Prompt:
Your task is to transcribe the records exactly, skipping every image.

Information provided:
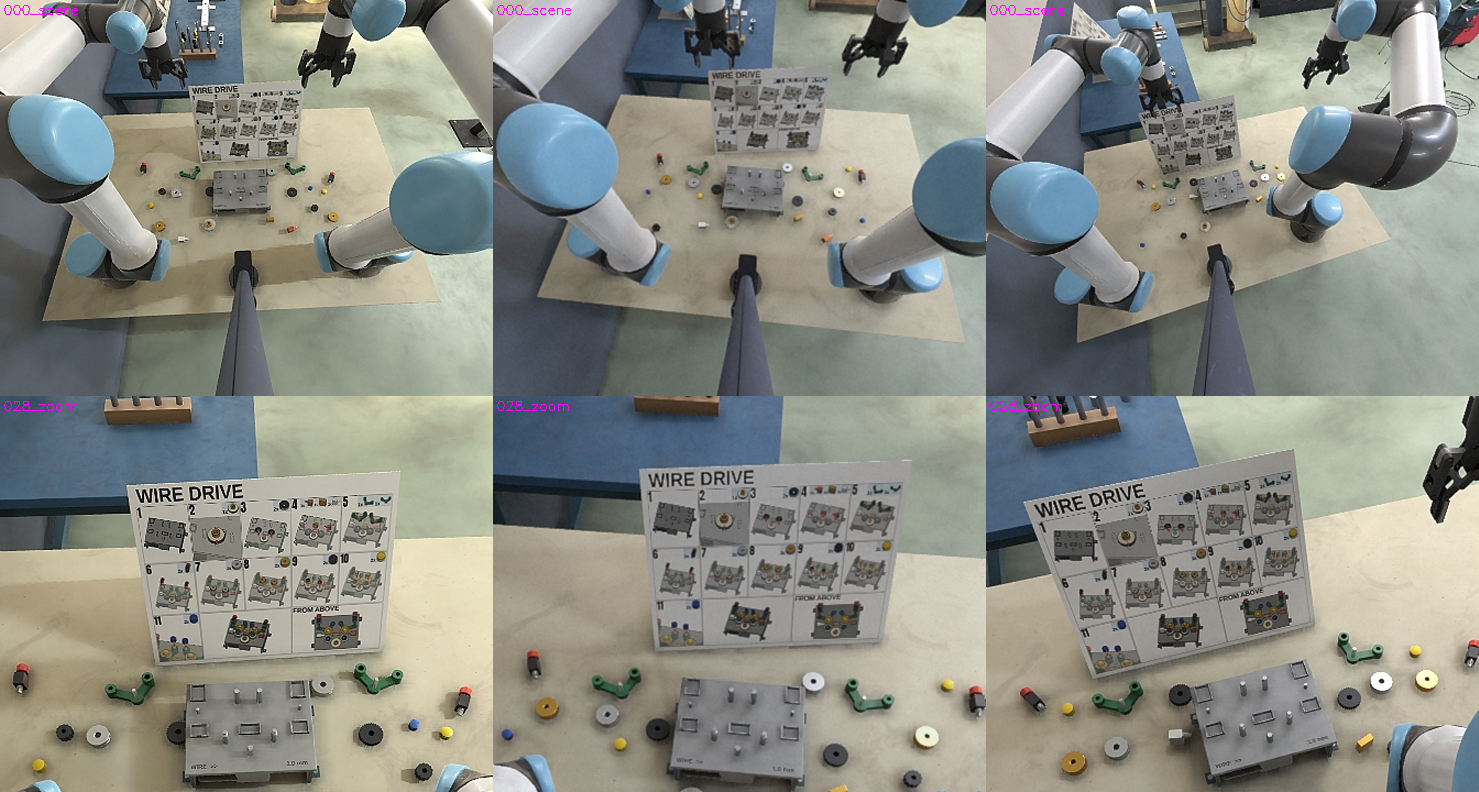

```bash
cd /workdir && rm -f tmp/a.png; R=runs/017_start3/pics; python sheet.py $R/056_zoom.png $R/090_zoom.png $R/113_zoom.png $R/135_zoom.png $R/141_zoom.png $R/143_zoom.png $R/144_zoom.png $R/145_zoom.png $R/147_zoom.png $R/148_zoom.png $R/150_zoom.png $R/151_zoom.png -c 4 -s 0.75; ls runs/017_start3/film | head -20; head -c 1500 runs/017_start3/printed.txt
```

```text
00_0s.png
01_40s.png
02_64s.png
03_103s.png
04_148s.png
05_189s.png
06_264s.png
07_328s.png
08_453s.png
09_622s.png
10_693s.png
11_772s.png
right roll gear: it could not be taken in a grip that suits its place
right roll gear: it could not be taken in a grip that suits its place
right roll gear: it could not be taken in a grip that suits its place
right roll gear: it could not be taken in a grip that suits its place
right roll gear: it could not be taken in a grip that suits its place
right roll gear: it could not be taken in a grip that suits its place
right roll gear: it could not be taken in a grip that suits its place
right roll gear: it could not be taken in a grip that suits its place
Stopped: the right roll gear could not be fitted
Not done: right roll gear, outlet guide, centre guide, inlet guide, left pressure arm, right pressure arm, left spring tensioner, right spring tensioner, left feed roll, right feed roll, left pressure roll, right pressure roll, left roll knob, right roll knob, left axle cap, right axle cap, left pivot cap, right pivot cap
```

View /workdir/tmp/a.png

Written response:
```bash
cd /workdir && rm -f tmp/a.png; R=runs/017_start3/pics; python sheet.py $R/056_zoom.png $R/090_zoom.png $R/113_zoom.png $R/135_zoom.png $R/141_zoom.png $R/143_zoom.png $R/144_zoom.png $R/145_zoom.png $R/147_zoom.png $R/148_zoom.png $R/150_zoom.png $R/151_zoom.png -c 4 -s 0.75; ls runs/017_start3/film | head -20; head -c 1500 runs/017_start3/printed.txt
```

```text
00_0s.png
01_40s.png
02_64s.png
03_103s.png
04_148s.png
05_189s.png
06_264s.png
07_328s.png
08_453s.png
09_622s.png
10_693s.png
11_772s.png
right roll gear: it could not be taken in a grip that suits its place
right roll gear: it could not be taken in a grip that suits its place
right roll gear: it could not be taken in a grip that suits its place
right roll gear: it could not be taken in a grip that suits its place
right roll gear: it could not be taken in a grip that suits its place
right roll gear: it could not be taken in a grip that suits its place
right roll gear: it could not be taken in a grip that suits its place
right roll gear: it could not be taken in a grip that suits its place
Stopped: the right roll gear could not be fitted
Not done: right roll gear, outlet guide, centre guide, inlet guide, left pressure arm, right pressure arm, left spring tensioner, right spring tensioner, left feed roll, right feed roll, left pressure roll, right pressure roll, left roll knob, right roll knob, left axle cap, right axle cap, left pivot cap, right pivot cap
```

View /workdir/tmp/a.png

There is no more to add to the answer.